Steht ein bucklicht' Männlein

Symbolbild: Lesen Buch Bücher © picture alliance / dpa / Maximilian Schönherr
Von Barbara Spengler-Axiopoulos · 24.12.2012
Das bucklicht' Männlein und seine Geschwister Rumpelstilzchen, Zwerg Nase, der kleine Däumling geistern bis heute durch die Kinderstuben, und sie bekommen immer wieder mal neue Verwandte wie die Muggels.
Freundliche Zwerge dürfen mit Sympathie und Mitgefühl rechnen, vor allem, wenn sie unverschuldet unter ihrer Missgestalt leiden.
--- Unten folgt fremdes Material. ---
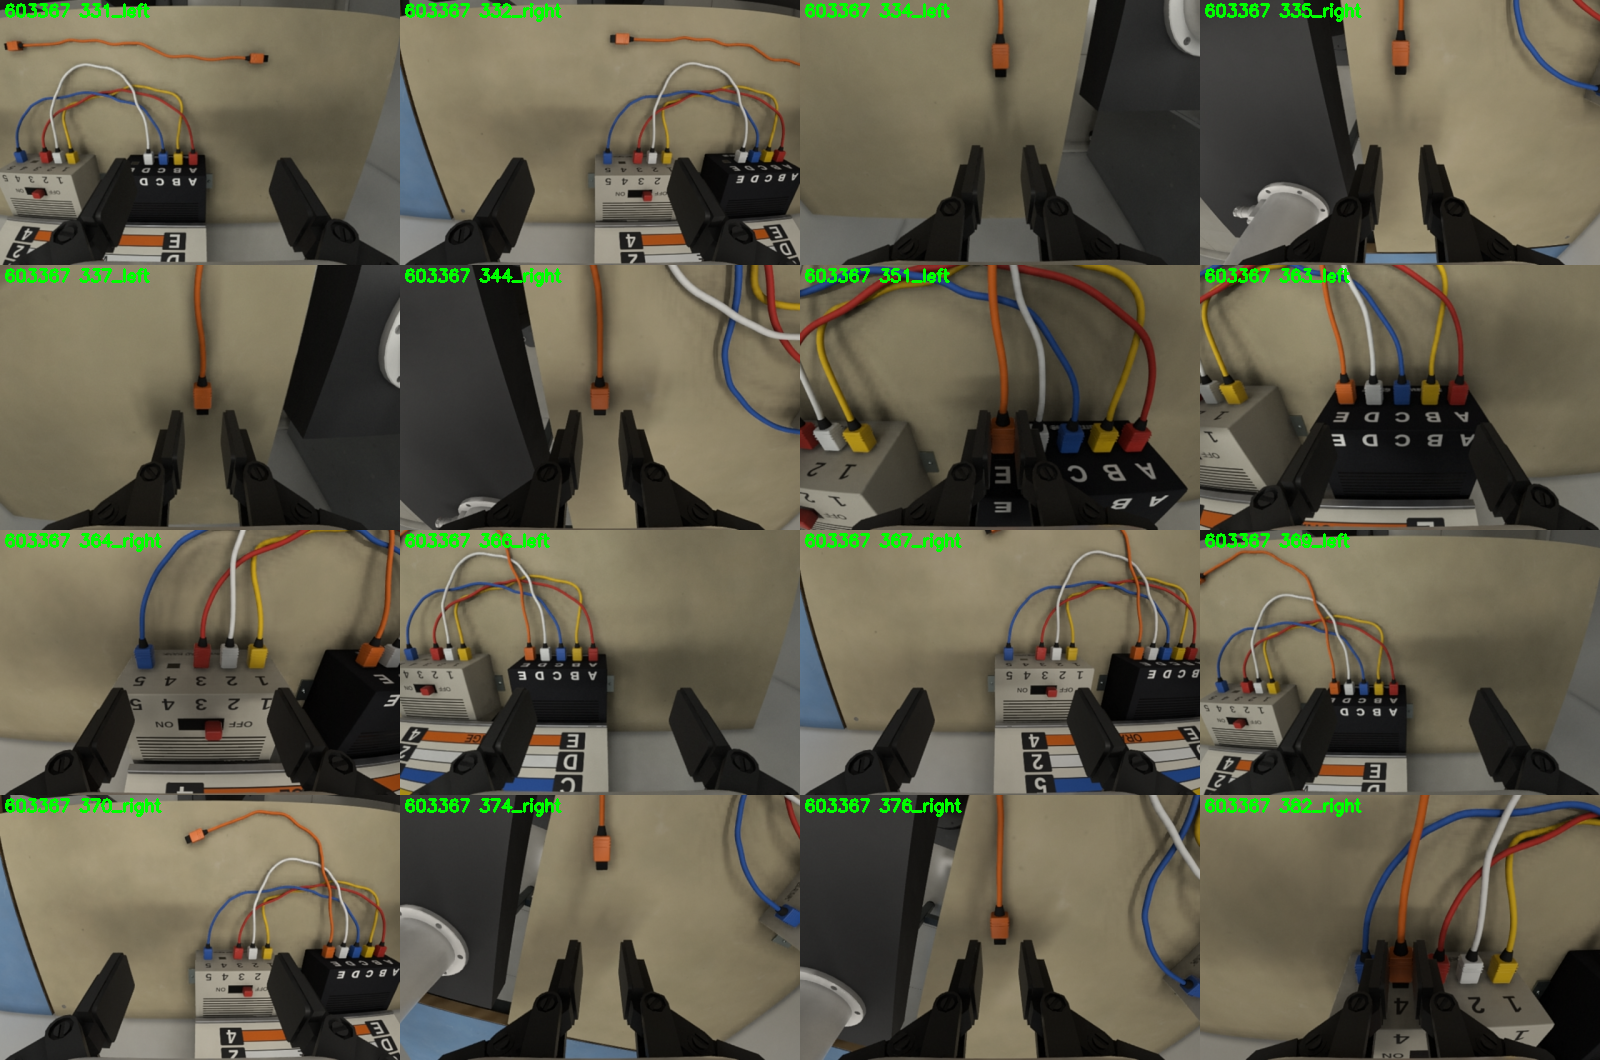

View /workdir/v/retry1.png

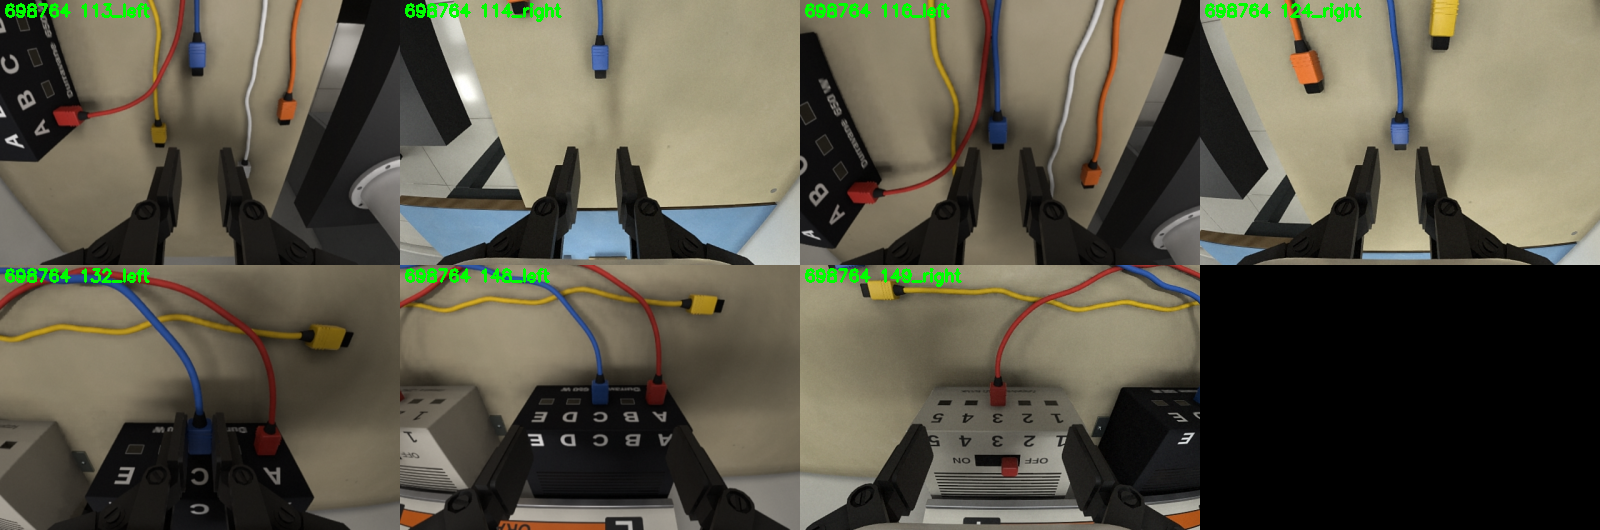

Für Walter Benjamin, den Theodor Adorno den Schatzhauser der Philosophie, den Fürst der Zwerge nannte, war das bucklicht' Männlein ein ständiger Begleiter, Zeuge des nicht gelingenden Lebens.

Aus zwei Romanen des 20. Jahrhunderts ragt eine bedrohliche und faszinierende Zwergenfigur empor: der wortgewaltige Oskar Matzerath aus dem Roman "Die Blechtrommel" von Günter Grass und der Zwerg von Pär Lagerquvist, der als Werkzeug und Urheber des Unheils am Hofe eines italienischen Renaissancefürsten sein Unwesen treibt. Diesen kleinen Wesen, die die literarische und die Märchenwelt bevölkern, spürt das Feature nach.